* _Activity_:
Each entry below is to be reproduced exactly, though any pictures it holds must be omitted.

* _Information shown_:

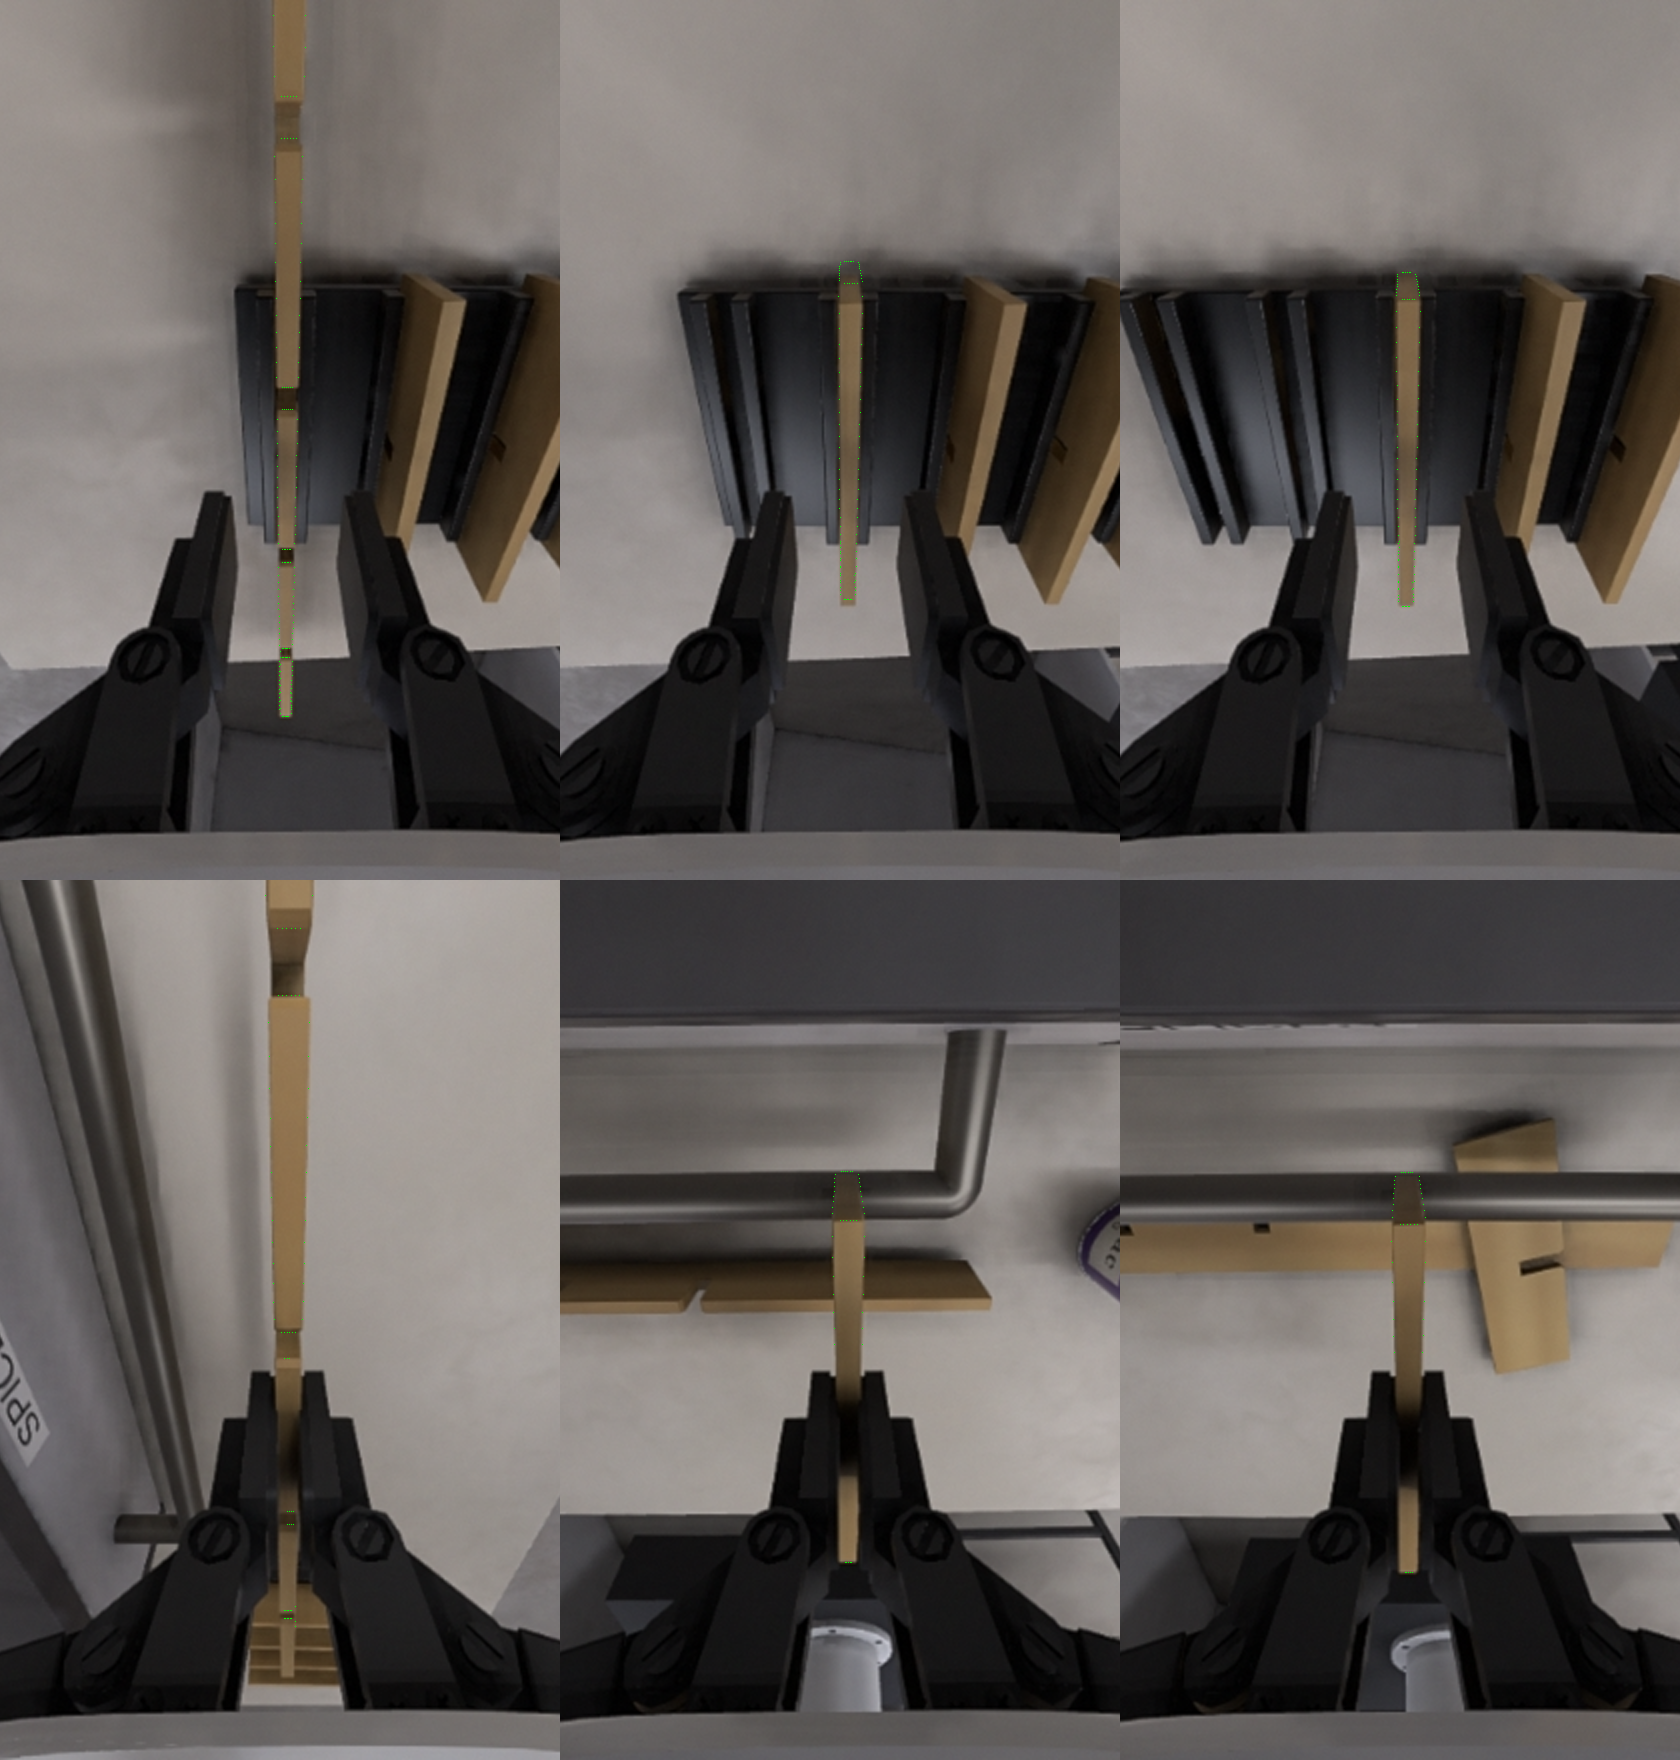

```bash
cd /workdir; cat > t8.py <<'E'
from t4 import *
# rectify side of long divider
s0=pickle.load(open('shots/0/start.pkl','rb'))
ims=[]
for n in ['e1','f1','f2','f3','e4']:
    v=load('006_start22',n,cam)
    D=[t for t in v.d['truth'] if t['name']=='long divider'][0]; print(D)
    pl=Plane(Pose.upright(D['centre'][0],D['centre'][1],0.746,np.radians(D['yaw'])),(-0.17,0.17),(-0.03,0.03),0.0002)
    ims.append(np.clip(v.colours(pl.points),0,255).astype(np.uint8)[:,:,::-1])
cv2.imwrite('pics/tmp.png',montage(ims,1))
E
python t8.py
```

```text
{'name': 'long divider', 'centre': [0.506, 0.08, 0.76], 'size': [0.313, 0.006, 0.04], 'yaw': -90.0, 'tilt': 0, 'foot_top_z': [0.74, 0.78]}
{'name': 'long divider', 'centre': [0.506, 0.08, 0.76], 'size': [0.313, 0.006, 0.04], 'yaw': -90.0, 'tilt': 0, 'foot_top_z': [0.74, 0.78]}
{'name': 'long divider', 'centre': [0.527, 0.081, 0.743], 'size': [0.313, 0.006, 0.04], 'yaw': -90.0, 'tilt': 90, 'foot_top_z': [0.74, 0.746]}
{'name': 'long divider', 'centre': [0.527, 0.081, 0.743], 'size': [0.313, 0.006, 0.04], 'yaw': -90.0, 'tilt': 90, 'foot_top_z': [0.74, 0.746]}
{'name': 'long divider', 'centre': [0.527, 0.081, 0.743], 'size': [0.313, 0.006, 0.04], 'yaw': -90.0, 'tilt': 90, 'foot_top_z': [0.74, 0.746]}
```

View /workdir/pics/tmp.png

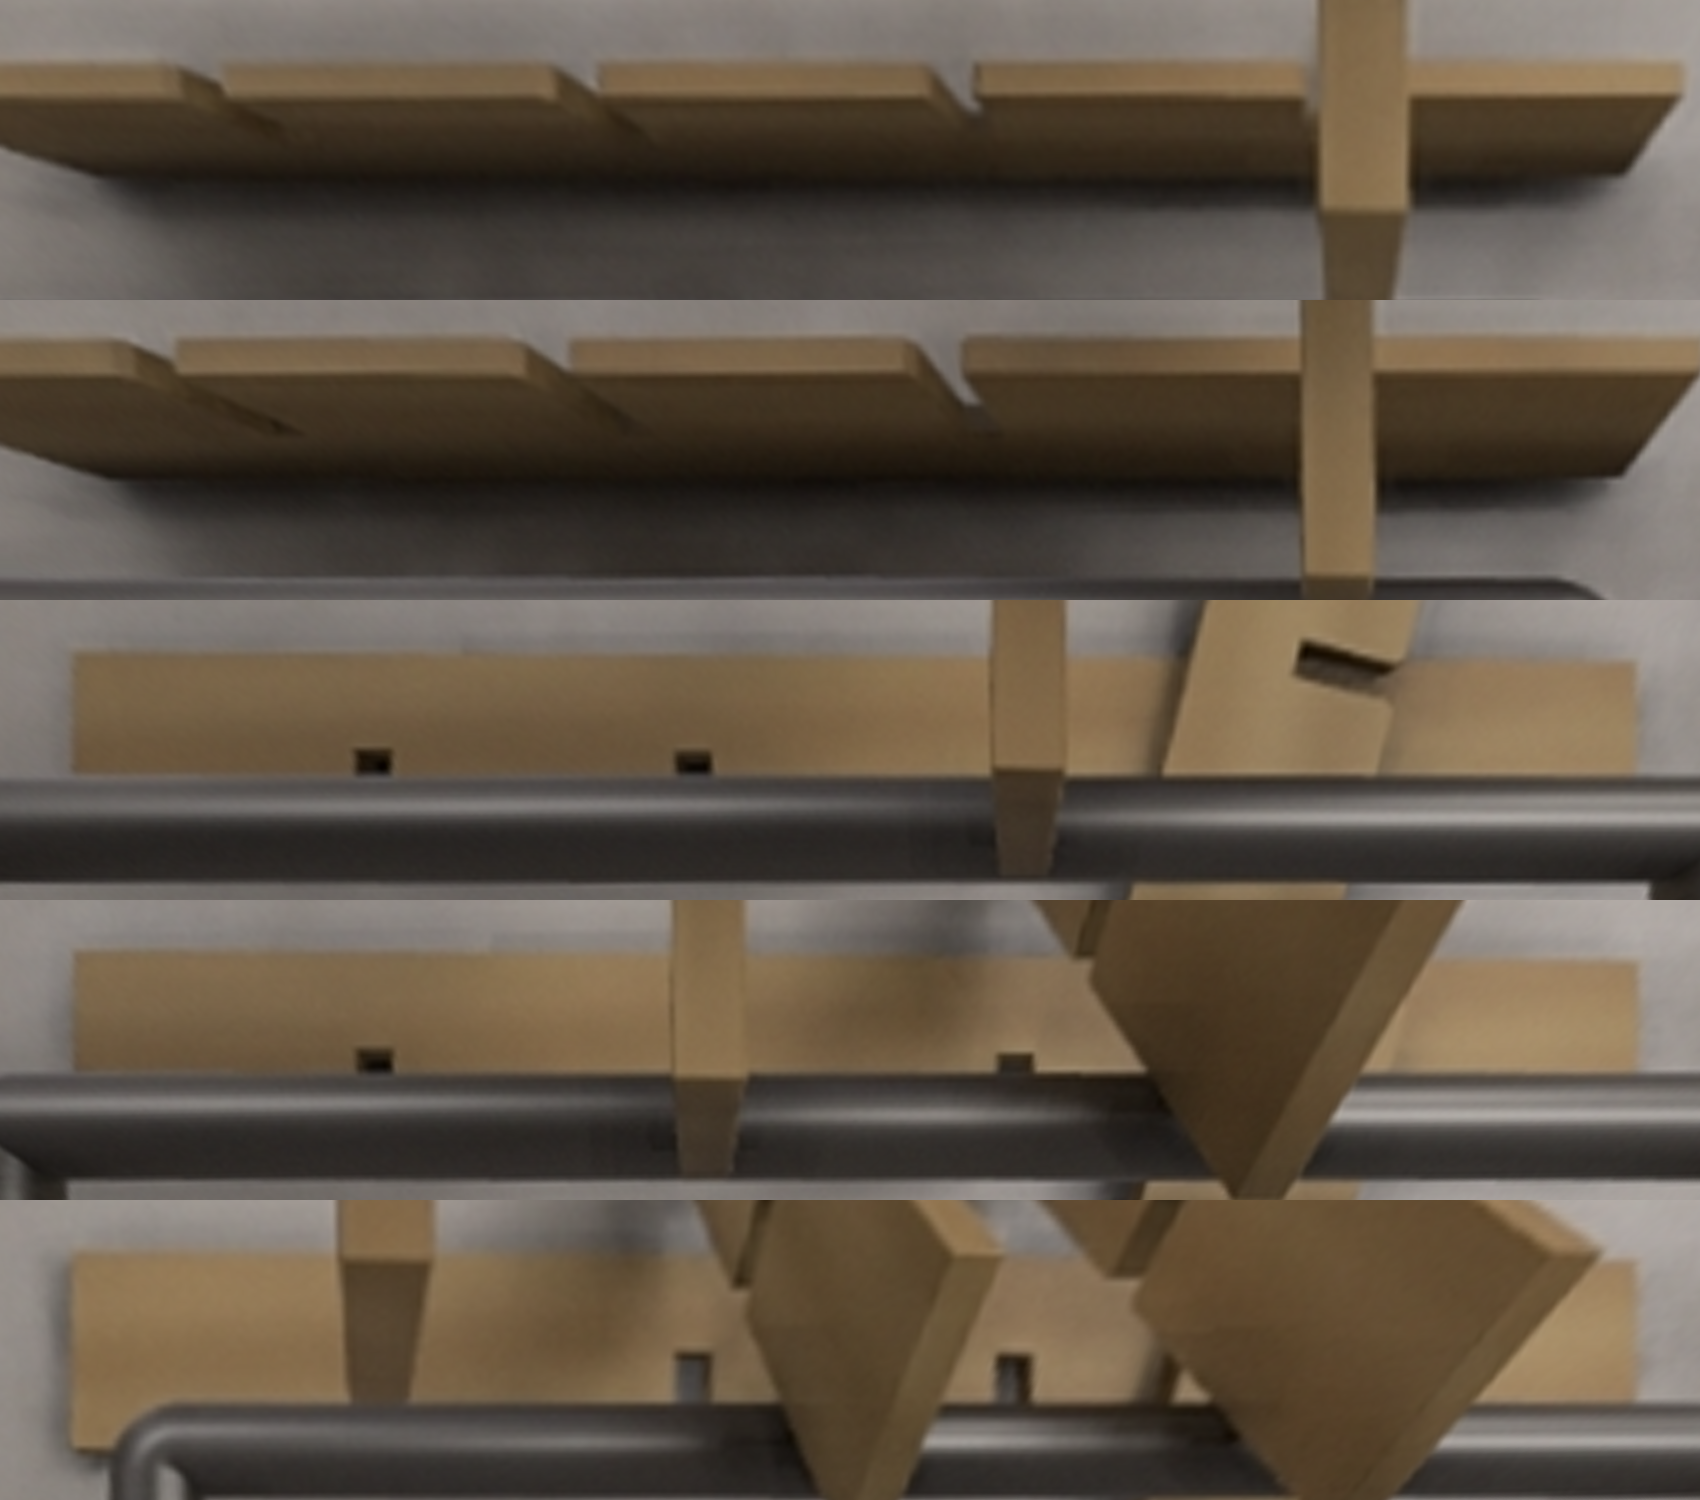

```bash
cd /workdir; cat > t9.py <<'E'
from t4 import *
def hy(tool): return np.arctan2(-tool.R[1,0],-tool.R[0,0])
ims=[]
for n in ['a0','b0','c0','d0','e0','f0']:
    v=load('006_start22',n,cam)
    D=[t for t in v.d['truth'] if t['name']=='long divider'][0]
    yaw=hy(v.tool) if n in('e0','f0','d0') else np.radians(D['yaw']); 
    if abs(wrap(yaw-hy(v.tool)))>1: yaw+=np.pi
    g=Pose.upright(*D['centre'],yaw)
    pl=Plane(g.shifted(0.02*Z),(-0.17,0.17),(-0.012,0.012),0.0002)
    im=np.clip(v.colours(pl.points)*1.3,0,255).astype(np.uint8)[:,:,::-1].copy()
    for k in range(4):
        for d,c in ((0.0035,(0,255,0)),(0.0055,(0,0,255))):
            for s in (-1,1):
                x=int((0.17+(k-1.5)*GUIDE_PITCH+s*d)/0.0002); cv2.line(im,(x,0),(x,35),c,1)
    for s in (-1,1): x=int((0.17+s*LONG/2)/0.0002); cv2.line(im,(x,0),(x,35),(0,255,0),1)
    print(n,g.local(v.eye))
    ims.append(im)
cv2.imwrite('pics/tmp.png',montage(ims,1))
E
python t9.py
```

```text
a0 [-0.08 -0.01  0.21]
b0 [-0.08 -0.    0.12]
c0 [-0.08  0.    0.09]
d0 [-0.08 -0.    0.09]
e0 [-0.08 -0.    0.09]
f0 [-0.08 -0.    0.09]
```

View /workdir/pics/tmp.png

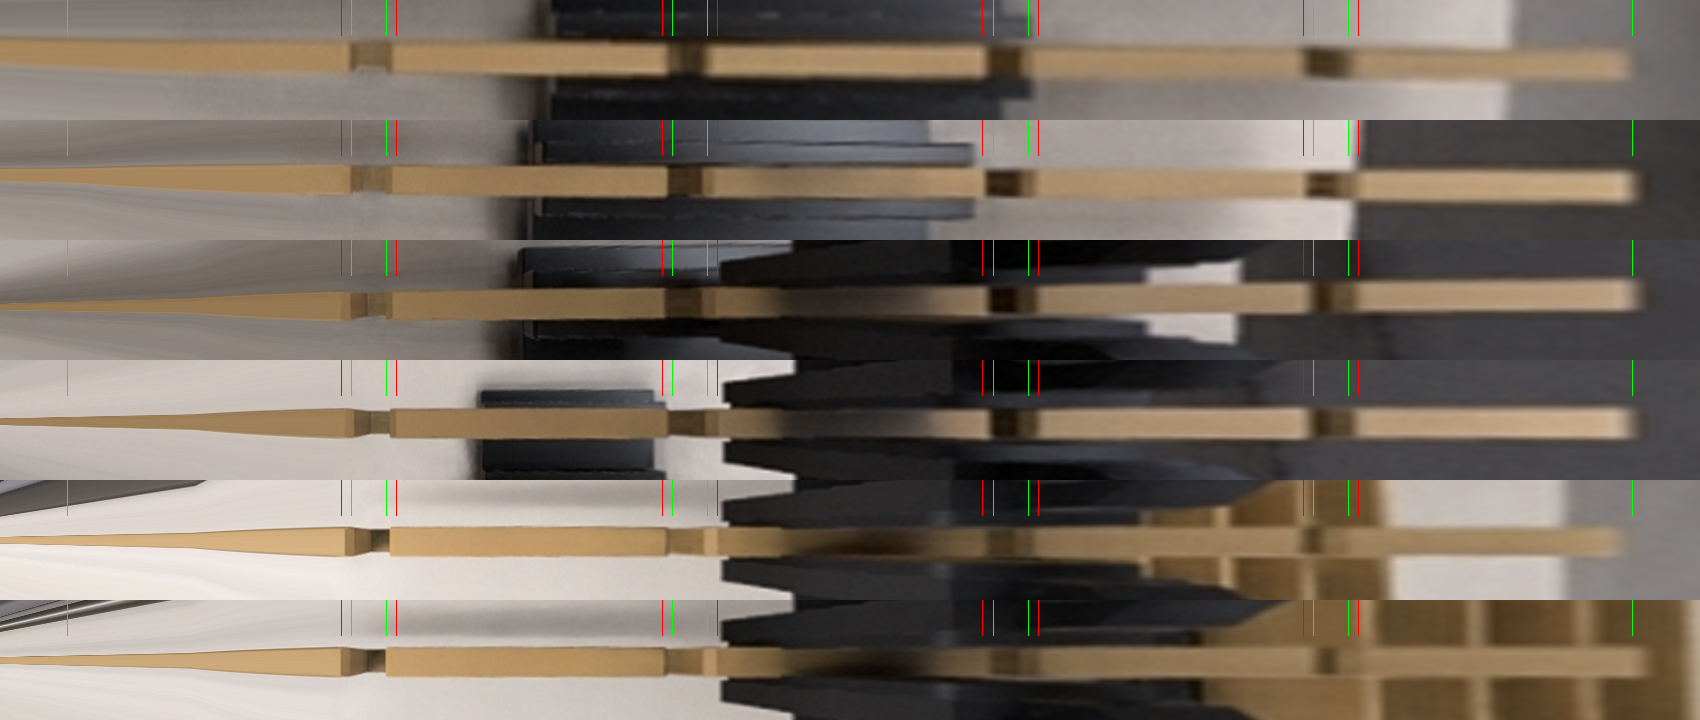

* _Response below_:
```bash
cd /workdir; cat > t8.py <<'E'
from t4 import *
# rectify side of long divider
s0=pickle.load(open('shots/0/start.pkl','rb'))
ims=[]
for n in ['e1','f1','f2','f3','e4']:
    v=load('006_start22',n,cam)
    D=[t for t in v.d['truth'] if t['name']=='long divider'][0]; print(D)
    pl=Plane(Pose.upright(D['centre'][0],D['centre'][1],0.746,np.radians(D['yaw'])),(-0.17,0.17),(-0.03,0.03),0.0002)
    ims.append(np.clip(v.colours(pl.points),0,255).astype(np.uint8)[:,:,::-1])
cv2.imwrite('pics/tmp.png',montage(ims,1))
E
python t8.py
```

```text
{'name': 'long divider', 'centre': [0.506, 0.08, 0.76], 'size': [0.313, 0.006, 0.04], 'yaw': -90.0, 'tilt': 0, 'foot_top_z': [0.74, 0.78]}
{'name': 'long divider', 'centre': [0.506, 0.08, 0.76], 'size': [0.313, 0.006, 0.04], 'yaw': -90.0, 'tilt': 0, 'foot_top_z': [0.74, 0.78]}
{'name': 'long divider', 'centre': [0.527, 0.081, 0.743], 'size': [0.313, 0.006, 0.04], 'yaw': -90.0, 'tilt': 90, 'foot_top_z': [0.74, 0.746]}
{'name': 'long divider', 'centre': [0.527, 0.081, 0.743], 'size': [0.313, 0.006, 0.04], 'yaw': -90.0, 'tilt': 90, 'foot_top_z': [0.74, 0.746]}
{'name': 'long divider', 'centre': [0.527, 0.081, 0.743], 'size': [0.313, 0.006, 0.04], 'yaw': -90.0, 'tilt': 90, 'foot_top_z': [0.74, 0.746]}
```

View /workdir/pics/tmp.png


```bash
cd /workdir; cat > t9.py <<'E'
from t4 import *
def hy(tool): return np.arctan2(-tool.R[1,0],-tool.R[0,0])
ims=[]
for n in ['a0','b0','c0','d0','e0','f0']:
    v=load('006_start22',n,cam)
    D=[t for t in v.d['truth'] if t['name']=='long divider'][0]
    yaw=hy(v.tool) if n in('e0','f0','d0') else np.radians(D['yaw']); 
    if abs(wrap(yaw-hy(v.tool)))>1: yaw+=np.pi
    g=Pose.upright(*D['centre'],yaw)
    pl=Plane(g.shifted(0.02*Z),(-0.17,0.17),(-0.012,0.012),0.0002)
    im=np.clip(v.colours(pl.points)*1.3,0,255).astype(np.uint8)[:,:,::-1].copy()
    for k in range(4):
        for d,c in ((0.0035,(0,255,0)),(0.0055,(0,0,255))):
            for s in (-1,1):
                x=int((0.17+(k-1.5)*GUIDE_PITCH+s*d)/0.0002); cv2.line(im,(x,0),(x,35),c,1)
    for s in (-1,1): x=int((0.17+s*LONG/2)/0.0002); cv2.line(im,(x,0),(x,35),(0,255,0),1)
    print(n,g.local(v.eye))
    ims.append(im)
cv2.imwrite('pics/tmp.png',montage(ims,1))
E
python t9.py
```

```text
a0 [-0.08 -0.01  0.21]
b0 [-0.08 -0.    0.12]
c0 [-0.08  0.    0.09]
d0 [-0.08 -0.    0.09]
e0 [-0.08 -0.    0.09]
f0 [-0.08 -0.    0.09]
```

View /workdir/pics/tmp.png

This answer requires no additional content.